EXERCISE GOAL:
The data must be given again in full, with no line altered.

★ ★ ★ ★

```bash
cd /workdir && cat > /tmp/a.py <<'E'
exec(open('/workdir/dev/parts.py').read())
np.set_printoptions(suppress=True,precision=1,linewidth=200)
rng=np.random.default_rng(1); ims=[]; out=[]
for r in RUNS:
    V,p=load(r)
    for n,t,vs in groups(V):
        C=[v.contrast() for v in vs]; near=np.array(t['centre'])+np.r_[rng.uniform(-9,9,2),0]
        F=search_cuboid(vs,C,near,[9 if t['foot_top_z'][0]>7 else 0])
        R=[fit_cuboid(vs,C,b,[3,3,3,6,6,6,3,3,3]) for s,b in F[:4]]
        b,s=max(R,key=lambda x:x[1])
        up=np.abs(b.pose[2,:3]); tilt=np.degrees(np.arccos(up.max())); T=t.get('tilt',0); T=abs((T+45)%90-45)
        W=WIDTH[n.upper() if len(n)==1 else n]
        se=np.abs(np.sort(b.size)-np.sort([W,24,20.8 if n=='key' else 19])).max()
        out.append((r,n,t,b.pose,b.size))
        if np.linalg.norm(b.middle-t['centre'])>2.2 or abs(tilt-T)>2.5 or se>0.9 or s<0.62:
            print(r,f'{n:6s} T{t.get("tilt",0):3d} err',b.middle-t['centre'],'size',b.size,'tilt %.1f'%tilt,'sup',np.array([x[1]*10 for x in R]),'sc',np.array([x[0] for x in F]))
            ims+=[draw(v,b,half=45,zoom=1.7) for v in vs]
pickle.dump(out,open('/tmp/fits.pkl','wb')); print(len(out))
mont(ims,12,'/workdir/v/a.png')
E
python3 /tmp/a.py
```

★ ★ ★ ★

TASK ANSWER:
```bash
cd /workdir && cat > /tmp/a.py <<'E'
exec(open('/workdir/dev/parts.py').read())
np.set_printoptions(suppress=True,precision=1,linewidth=200)
rng=np.random.default_rng(1); ims=[]; out=[]
for r in RUNS:
    V,p=load(r)
    for n,t,vs in groups(V):
        C=[v.contrast() for v in vs]; near=np.array(t['centre'])+np.r_[rng.uniform(-9,9,2),0]
        F=search_cuboid(vs,C,near,[9 if t['foot_top_z'][0]>7 else 0])
        R=[fit_cuboid(vs,C,b,[3,3,3,6,6,6,3,3,3]) for s,b in F[:4]]
        b,s=max(R,key=lambda x:x[1])
        up=np.abs(b.pose[2,:3]); tilt=np.degrees(np.arccos(up.max())); T=t.get('tilt',0); T=abs((T+45)%90-45)
        W=WIDTH[n.upper() if len(n)==1 else n]
        se=np.abs(np.sort(b.size)-np.sort([W,24,20.8 if n=='key' else 19])).max()
        out.append((r,n,t,b.pose,b.size))
        if np.linalg.norm(b.middle-t['centre'])>2.2 or abs(tilt-T)>2.5 or se>0.9 or s<0.62:
            print(r,f'{n:6s} T{t.get("tilt",0):3d} err',b.middle-t['centre'],'size',b.size,'tilt %.1f'%tilt,'sup',np.array([x[1]*10 for x in R]),'sc',np.array([x[0] for x in F]))
            ims+=[draw(v,b,half=45,zoom=1.7) for v in vs]
pickle.dump(out,open('/tmp/fits.pkl','wb')); print(len(out))
mont(ims,12,'/workdir/v/a.png')
E
python3 /tmp/a.py
```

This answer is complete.